As an intermittent power source, wind power’s inherent volatility brings great challenges to the real-time power balance of the power system. Accurate prediction of wind farm output is the basis of real-time supply and demand balance of the power grid and the prerequisite for safe and economic operation of the power grid [1,2].
At present, wind power prediction is a research focus in new power systems, which can be roughly divided into two categories: one is the physical method based on mechanistic portrayal and mathematical abstraction [3]; the other is the data-driven method based on data mining laws [4,5]. With the deepening and development of related research, the two methods have also shown a trend of integration. The ultra-short-term prediction model driven by the historical power data of wind farms gradually takes meteorological data into account [6]. For example, in Gu B et al. [7,8], by mining the correlation between meteorology and power in the historical data of wind farms, the meteorological prediction based on mechanistic construction is gradually integrated into the ultra-short-term power prediction of wind farms, which is used to improve the accuracy of power prediction.
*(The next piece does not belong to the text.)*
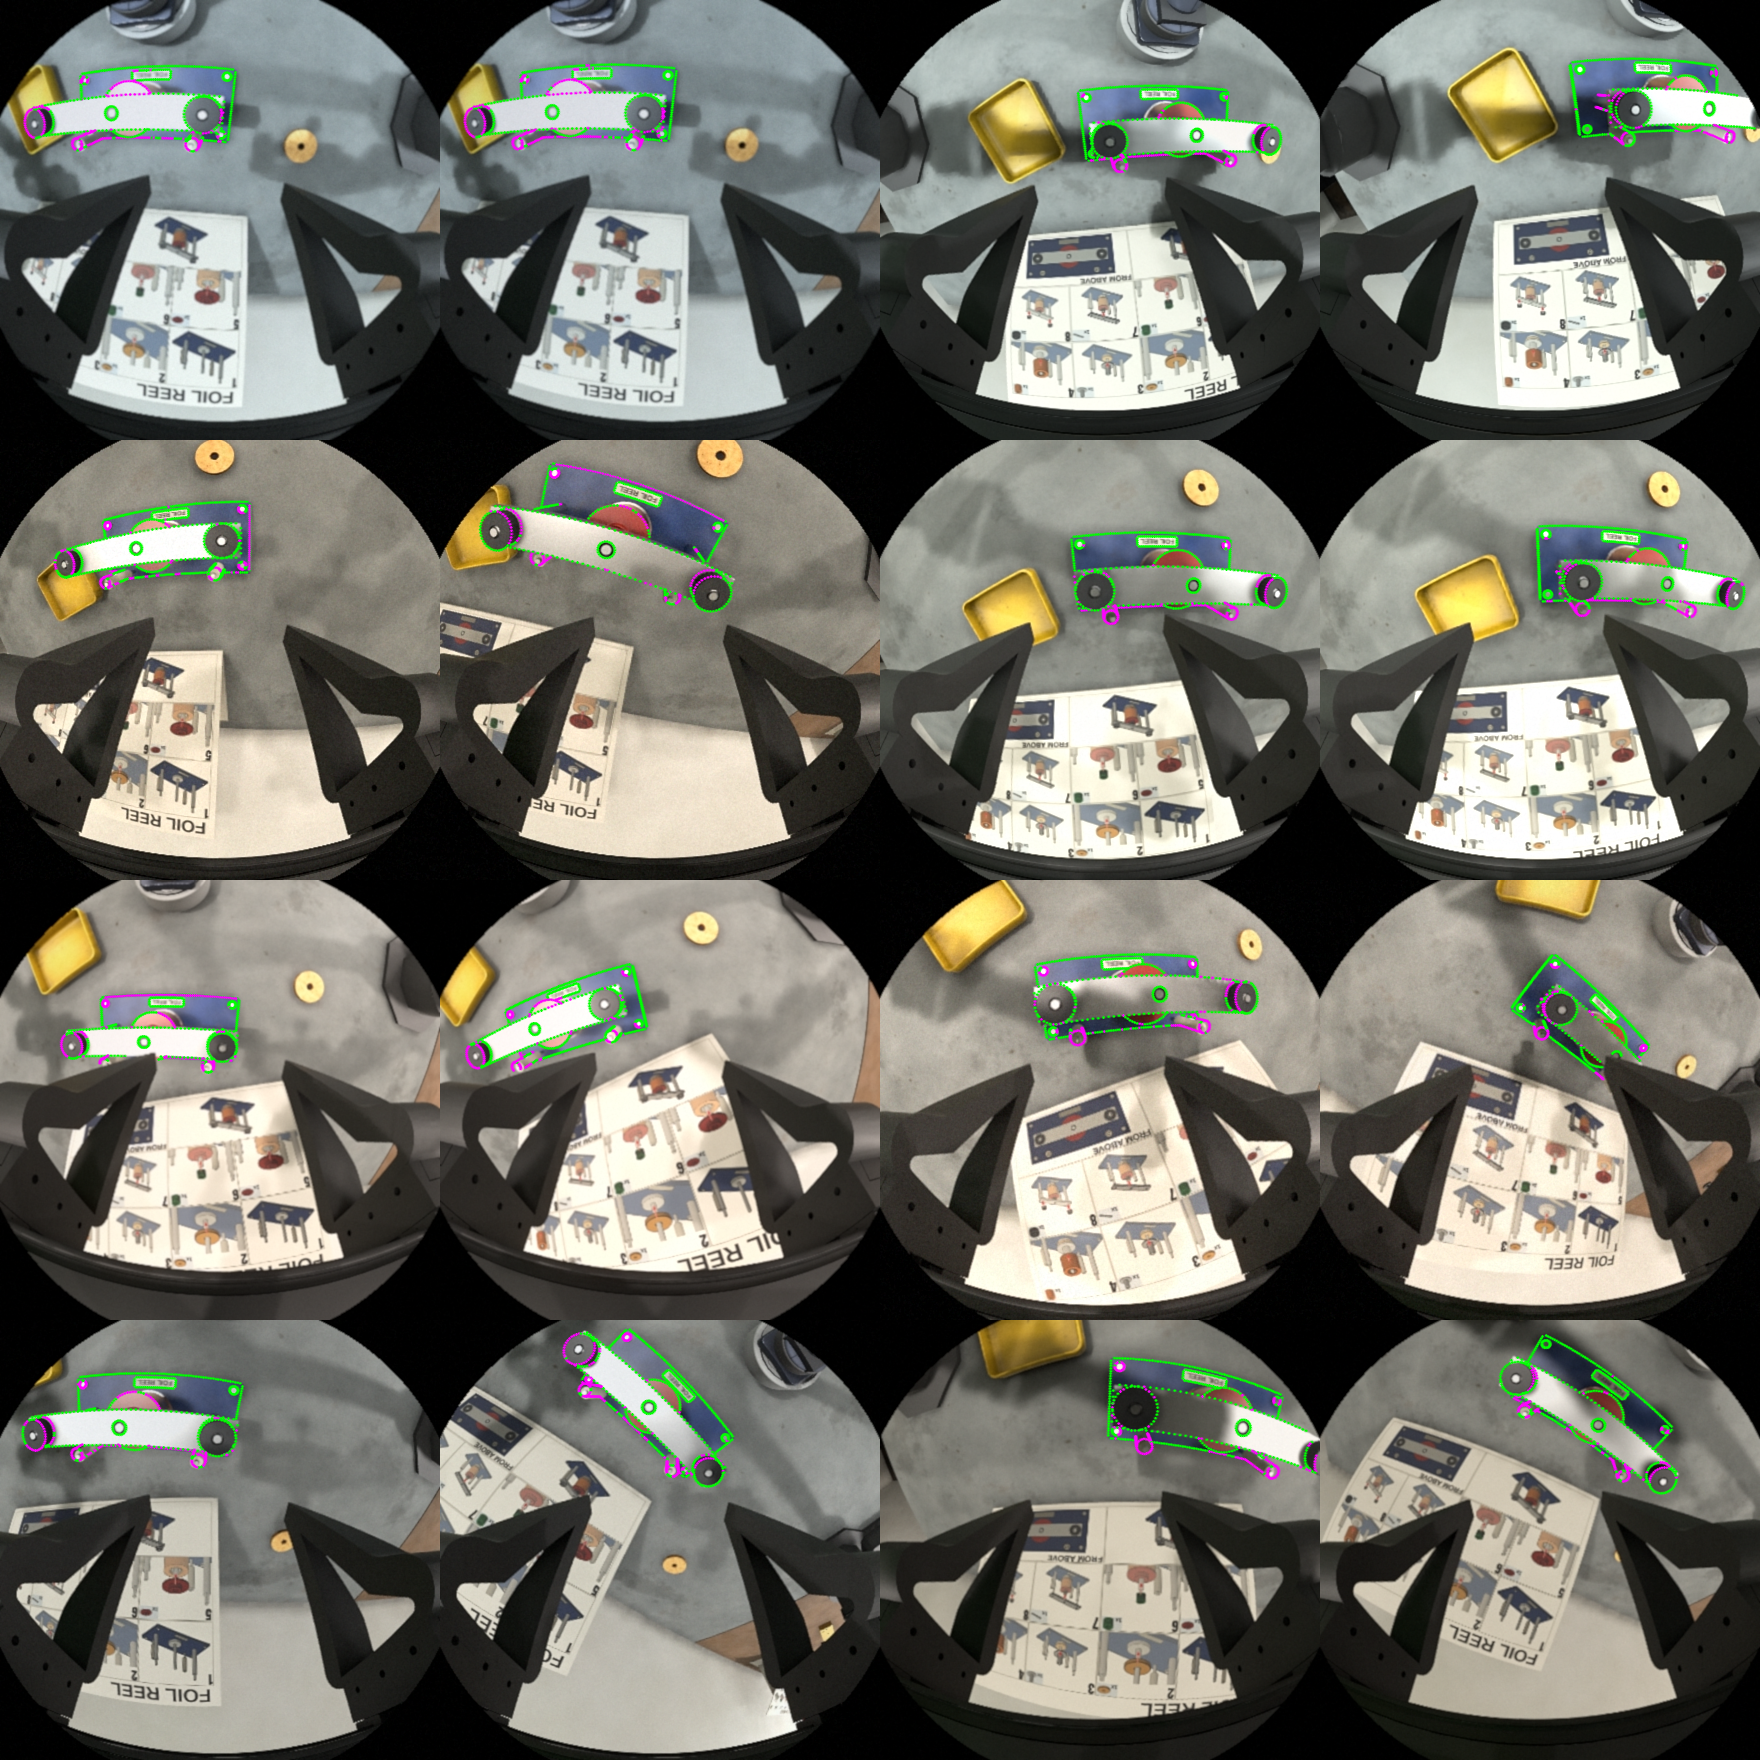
From the current research results, the research direction of ultra-short-term wind farm power prediction mainly focuses on how to effectively consider more power influencing factors, how to select efficient rule mining methods to improve the accuracy of prediction, and the convenience of model use.
With the intensive development of wind power resources, wind farms are increasingly showing spatial agglomeration [9]. The power fluctuations of wind farms in the same region are highly correlated. Many researchers have applied this factor to the power prediction of wind farms, thereby effectively improving the accuracy of power prediction [10,11]. Zhao Z et al. [12] simplified the relationship between the spatial relative position and the power of the wind farm into a linear relationship and used the vector autoregressive model to predict the power of the wind farm. The method presupposes the functional relationship between the power and the spatial position of the wind farm, and then uses the data-driven method to fit. Although the modeling problem of how the spatial position of the wind farm influences its power has been initially solved, the actual power of the wind farm is affected by many factors and contains complex nonlinear components. The above method is too hypothetical and limited. Therefore, the recent related research mainly focuses on how to mine implicit complex nonlinear relationship.
Zhang H et al. [13] used IDMDN to learn the nonlinear mapping relationship between NWP data and prediction results of multi-wind farms. Dong X et al. [14] used STCN to learn the characteristics of different scales and predict the power of wind farms. The nonlinear correlation between the power of different wind farms is implicitly fitted to improve the accuracy of power prediction. The above methods realize the extraction of the nonlinear correlation between the geographical location and the power of the wind farm to some extent.
However, the following problems still exist: (1) Due to the inherent ‘black box’ characteristics of machine learning algorithms, the model has poor generalization performance for scenarios that have not appeared in historical data. (2) Before the model training, the existing methods do not effectively simplify the relationship between the influencing factors based on physical laws such as meteorological processes, and cannot reduce the fitting function space, making model training difficult. (3) In the case of large fluctuations in wind farm power, it is impossible to capture the most effective key factors for predicting power through intuitive physical meaning. It is still difficult to effectively apply in the ultra-short-term power prediction of actual wind farms.
In view of the above research status, based on the spatial and temporal correlation of power fluctuations between wind farms, we propose a new method for ultra-short-term power prediction that considers the influence of power fluctuations of adjacent wind farms. The primary contributions here include the following:
(1) Based on the relative position of the wind farms and the real-time meteorological data, the adjacent wind farm with the power fluctuations prior to the target wind farm and the nearest distance is selected as the first wind farm. Its power fluctuations are considered as the prior information.
(2) The time difference between the power fluctuations of two wind farms caused by the same wind speed is estimated. The ultra-short-term prediction period of the target wind farm (4 h selected in this paper) is dynamically divided into prior information period and a non-prior information period.
(3) In the prior information period, the variational Bayesian model is used to comprehensively consider the relationship between historical power.
(4) Compared with the existing prediction methods, this method exhibits higher prediction accuracy and generalization, which can provide an important reference for the risk assessment of the power system.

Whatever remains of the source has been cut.